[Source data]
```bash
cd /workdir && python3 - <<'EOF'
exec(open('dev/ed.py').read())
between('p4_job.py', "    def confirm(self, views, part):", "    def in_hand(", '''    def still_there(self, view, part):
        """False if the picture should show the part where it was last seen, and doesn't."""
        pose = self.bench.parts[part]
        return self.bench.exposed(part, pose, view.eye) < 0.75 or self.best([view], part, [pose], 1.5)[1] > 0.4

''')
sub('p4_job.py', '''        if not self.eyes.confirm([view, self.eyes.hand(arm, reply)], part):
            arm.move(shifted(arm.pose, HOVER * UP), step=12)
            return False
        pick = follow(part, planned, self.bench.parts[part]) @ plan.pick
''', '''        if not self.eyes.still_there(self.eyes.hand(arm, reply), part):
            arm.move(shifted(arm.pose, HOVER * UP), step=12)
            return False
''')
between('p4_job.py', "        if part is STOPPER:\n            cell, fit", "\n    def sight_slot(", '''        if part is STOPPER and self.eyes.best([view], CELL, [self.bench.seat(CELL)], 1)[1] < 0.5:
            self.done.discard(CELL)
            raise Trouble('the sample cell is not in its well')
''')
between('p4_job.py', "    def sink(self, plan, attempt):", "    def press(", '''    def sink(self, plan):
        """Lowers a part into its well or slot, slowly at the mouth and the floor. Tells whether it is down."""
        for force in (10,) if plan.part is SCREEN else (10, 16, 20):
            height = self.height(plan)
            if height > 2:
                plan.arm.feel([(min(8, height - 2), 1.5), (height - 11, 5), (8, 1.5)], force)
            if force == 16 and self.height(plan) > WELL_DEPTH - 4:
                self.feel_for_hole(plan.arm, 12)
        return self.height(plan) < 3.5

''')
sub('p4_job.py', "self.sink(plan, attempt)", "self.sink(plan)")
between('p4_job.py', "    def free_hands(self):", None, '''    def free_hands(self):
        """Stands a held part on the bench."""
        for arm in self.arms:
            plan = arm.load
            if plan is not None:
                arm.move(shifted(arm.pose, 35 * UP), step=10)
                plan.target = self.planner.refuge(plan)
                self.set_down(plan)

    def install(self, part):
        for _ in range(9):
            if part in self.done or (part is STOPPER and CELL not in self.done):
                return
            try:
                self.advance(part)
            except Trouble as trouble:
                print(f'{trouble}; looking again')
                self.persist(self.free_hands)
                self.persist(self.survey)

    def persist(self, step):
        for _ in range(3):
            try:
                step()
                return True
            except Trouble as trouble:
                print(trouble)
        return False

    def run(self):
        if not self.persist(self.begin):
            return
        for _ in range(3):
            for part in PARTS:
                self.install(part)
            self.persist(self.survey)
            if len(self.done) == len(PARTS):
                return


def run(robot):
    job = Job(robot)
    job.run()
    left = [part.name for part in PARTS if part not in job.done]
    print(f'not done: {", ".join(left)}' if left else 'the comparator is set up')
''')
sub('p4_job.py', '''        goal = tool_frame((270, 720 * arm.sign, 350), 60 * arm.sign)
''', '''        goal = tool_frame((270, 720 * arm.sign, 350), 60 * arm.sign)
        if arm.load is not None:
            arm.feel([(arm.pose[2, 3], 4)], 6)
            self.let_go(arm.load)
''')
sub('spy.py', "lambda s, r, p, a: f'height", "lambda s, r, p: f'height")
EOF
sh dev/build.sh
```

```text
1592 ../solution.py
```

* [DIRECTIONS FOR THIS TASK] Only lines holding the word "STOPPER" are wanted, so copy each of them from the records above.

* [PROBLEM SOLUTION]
between('p4_job.py', "        if part is STOPPER:\n            cell, fit", "\n    def sight_slot(", '''        if part is STOPPER and self.eyes.best([view], CELL, [self.bench.seat(CELL)], 1)[1] < 0.5:
            if part in self.done or (part is STOPPER and CELL not in self.done):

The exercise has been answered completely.